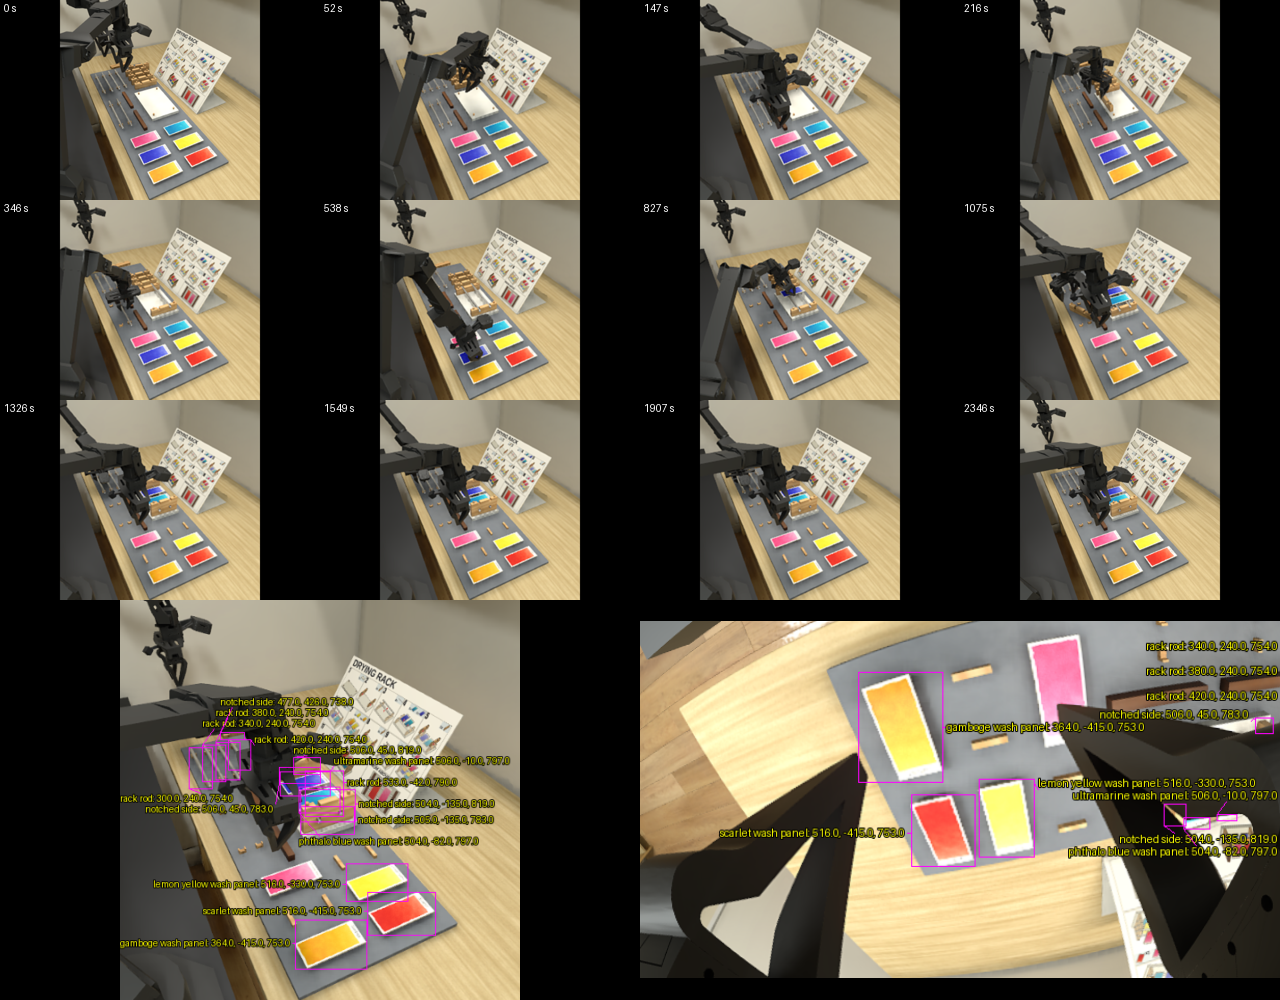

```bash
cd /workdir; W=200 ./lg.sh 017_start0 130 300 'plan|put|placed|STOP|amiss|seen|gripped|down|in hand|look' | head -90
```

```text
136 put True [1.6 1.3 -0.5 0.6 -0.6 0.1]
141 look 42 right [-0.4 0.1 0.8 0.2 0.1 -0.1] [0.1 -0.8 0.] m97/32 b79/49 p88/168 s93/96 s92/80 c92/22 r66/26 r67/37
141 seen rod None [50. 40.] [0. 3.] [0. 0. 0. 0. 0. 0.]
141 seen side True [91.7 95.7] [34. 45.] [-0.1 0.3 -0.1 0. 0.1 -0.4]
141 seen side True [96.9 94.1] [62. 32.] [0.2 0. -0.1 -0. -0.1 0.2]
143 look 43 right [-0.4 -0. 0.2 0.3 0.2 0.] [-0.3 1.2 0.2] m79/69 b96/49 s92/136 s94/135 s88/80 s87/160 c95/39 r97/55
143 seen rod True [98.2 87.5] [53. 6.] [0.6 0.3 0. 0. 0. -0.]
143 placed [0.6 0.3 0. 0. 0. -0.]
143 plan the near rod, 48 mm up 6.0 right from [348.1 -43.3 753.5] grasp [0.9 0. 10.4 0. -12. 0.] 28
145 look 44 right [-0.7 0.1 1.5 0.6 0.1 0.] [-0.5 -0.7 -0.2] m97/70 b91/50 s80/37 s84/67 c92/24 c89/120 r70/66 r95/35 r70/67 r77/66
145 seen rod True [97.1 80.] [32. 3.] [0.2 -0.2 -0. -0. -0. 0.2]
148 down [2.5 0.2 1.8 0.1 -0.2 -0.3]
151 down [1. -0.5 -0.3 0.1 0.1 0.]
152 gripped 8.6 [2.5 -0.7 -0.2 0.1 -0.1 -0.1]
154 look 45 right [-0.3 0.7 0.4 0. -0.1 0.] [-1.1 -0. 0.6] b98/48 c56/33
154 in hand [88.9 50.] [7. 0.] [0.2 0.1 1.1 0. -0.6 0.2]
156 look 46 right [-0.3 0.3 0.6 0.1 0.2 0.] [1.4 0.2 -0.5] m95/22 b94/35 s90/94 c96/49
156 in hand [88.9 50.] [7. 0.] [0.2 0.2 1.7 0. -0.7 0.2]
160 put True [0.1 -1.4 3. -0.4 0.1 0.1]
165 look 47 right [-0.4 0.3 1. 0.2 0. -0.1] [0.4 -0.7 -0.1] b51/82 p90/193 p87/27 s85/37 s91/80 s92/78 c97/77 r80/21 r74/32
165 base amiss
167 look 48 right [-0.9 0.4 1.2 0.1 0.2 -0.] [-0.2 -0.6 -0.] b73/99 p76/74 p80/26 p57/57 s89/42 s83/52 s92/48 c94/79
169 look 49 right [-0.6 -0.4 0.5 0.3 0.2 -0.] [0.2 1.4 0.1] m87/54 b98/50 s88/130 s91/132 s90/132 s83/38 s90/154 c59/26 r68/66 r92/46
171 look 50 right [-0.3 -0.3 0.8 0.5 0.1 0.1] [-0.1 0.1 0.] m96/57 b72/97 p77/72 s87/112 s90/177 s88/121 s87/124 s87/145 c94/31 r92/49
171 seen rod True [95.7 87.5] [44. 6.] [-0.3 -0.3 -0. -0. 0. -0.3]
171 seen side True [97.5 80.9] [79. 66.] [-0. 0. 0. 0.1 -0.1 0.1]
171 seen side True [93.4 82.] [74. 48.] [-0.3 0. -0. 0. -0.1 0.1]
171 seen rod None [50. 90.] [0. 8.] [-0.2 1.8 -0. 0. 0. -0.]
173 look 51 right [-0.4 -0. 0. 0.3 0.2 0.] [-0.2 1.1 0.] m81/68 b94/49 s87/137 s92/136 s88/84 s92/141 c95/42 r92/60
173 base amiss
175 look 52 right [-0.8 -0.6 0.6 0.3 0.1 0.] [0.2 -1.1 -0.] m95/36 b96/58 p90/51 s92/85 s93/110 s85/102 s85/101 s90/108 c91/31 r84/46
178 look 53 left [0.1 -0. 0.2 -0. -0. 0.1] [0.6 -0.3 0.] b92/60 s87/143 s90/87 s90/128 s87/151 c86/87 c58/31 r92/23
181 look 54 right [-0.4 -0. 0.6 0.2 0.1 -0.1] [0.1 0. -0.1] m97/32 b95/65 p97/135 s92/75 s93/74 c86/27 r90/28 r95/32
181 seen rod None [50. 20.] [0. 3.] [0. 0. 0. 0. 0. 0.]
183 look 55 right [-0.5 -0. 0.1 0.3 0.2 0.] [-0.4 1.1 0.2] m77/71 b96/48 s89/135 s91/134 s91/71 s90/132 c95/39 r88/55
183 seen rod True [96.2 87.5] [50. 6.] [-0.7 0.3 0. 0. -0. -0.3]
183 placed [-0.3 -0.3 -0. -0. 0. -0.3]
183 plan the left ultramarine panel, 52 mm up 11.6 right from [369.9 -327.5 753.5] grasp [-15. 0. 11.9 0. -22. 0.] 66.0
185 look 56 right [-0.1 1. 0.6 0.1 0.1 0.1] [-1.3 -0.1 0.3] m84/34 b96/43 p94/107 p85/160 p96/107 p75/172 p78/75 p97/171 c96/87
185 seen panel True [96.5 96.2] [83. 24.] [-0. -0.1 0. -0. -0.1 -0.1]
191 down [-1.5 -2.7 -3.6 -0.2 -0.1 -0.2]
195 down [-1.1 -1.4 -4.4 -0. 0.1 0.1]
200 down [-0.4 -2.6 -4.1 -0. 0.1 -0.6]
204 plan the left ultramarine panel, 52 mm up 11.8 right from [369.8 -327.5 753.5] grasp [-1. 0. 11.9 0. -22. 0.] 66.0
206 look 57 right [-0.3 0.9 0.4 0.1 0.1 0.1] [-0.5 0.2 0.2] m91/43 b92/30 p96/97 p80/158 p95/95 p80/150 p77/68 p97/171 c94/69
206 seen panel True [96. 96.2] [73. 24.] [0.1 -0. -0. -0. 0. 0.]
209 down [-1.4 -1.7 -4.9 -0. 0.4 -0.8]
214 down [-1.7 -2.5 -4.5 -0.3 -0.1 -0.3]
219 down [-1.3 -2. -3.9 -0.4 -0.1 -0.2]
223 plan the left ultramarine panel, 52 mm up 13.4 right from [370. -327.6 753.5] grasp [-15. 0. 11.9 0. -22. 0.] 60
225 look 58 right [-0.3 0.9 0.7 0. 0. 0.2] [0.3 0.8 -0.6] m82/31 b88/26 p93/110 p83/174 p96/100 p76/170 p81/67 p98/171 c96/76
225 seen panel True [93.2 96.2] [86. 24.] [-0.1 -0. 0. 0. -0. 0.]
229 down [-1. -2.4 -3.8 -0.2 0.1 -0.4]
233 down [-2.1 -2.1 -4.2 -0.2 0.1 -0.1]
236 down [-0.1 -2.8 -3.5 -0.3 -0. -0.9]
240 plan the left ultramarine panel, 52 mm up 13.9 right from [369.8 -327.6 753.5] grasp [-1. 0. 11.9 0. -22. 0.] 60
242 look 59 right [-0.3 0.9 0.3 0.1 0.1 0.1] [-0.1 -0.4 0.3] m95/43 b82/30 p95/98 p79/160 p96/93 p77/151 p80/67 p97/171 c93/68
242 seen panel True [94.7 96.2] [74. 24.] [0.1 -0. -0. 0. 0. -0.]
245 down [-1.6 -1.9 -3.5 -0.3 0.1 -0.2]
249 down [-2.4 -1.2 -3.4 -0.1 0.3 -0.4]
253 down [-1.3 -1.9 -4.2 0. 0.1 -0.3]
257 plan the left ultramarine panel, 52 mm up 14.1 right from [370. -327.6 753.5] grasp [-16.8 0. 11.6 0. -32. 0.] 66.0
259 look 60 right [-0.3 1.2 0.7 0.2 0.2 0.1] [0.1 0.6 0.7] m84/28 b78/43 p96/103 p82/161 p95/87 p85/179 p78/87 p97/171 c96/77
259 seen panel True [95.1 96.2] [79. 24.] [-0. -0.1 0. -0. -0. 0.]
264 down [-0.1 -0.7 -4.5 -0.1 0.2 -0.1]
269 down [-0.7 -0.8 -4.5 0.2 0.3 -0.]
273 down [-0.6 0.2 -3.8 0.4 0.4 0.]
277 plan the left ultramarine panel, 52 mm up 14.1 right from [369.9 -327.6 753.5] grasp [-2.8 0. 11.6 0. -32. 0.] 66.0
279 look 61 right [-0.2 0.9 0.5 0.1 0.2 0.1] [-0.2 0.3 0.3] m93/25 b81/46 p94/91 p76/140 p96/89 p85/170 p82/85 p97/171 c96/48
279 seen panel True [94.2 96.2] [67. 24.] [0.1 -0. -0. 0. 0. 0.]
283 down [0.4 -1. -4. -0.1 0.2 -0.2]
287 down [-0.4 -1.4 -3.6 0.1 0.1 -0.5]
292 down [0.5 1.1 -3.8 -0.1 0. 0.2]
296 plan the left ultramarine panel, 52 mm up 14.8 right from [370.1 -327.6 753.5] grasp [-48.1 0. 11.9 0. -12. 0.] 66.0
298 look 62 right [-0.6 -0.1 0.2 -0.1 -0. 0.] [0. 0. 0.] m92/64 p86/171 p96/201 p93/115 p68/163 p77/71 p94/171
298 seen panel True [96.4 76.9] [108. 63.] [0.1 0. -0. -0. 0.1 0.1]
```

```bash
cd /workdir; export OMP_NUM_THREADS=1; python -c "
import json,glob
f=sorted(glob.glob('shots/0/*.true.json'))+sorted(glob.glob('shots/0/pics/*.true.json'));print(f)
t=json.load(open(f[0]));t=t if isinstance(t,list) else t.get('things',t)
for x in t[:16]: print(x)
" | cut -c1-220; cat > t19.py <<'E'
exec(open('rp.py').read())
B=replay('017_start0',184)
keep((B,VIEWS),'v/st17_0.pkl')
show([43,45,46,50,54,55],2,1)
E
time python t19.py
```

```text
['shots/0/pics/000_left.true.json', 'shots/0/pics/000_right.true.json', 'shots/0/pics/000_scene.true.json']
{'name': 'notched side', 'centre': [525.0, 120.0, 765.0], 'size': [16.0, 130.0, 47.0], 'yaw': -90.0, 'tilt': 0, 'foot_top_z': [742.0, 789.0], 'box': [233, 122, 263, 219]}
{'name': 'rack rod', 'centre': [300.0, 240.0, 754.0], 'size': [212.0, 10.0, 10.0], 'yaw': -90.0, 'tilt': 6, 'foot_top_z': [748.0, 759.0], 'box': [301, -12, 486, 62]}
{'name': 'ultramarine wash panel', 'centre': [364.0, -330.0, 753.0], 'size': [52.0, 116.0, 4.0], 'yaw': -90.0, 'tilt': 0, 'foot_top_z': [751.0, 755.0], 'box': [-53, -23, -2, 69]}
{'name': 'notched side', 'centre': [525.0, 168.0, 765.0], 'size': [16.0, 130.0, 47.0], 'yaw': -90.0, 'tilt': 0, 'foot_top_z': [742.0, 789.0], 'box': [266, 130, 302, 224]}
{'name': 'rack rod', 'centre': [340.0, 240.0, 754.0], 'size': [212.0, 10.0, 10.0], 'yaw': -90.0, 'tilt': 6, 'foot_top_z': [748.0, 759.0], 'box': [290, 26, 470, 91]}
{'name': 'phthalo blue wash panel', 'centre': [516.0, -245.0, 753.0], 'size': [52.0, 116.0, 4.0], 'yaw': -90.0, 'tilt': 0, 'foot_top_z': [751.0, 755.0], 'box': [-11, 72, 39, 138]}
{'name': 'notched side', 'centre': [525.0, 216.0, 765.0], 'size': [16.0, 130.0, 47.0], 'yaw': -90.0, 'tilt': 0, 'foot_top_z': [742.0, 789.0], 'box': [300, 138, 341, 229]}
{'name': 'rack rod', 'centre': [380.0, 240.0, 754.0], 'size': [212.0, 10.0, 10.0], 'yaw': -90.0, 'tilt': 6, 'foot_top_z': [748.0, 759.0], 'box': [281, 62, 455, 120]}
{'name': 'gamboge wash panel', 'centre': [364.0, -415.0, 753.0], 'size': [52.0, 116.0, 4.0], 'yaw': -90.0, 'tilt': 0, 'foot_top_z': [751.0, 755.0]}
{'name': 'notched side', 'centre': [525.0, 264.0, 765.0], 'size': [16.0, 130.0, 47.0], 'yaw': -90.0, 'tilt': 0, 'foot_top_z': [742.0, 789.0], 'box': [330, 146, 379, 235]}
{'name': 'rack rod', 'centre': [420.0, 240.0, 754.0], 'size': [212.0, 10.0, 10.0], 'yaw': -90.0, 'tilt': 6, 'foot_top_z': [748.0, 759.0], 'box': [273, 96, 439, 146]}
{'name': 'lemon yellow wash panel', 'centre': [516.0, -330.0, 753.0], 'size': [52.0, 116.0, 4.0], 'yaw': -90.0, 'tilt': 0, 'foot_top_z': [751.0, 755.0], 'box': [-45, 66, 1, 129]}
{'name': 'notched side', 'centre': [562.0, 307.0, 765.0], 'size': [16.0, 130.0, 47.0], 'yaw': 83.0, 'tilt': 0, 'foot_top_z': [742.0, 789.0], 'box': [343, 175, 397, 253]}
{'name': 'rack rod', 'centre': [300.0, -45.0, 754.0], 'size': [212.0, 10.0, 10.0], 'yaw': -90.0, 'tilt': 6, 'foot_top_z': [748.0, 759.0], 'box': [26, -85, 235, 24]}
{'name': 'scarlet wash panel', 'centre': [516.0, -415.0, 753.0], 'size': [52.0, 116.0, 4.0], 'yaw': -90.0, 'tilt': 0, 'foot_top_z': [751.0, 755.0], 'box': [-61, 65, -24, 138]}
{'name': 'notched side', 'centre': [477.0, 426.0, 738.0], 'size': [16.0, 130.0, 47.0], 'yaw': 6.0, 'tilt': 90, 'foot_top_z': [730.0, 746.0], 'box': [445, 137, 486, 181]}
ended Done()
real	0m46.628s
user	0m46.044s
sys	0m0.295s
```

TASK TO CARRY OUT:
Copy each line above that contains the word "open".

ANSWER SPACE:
t=json.load(open(f[0]));t=t if isinstance(t,list) else t.get('things',t)
exec(open('rp.py').read())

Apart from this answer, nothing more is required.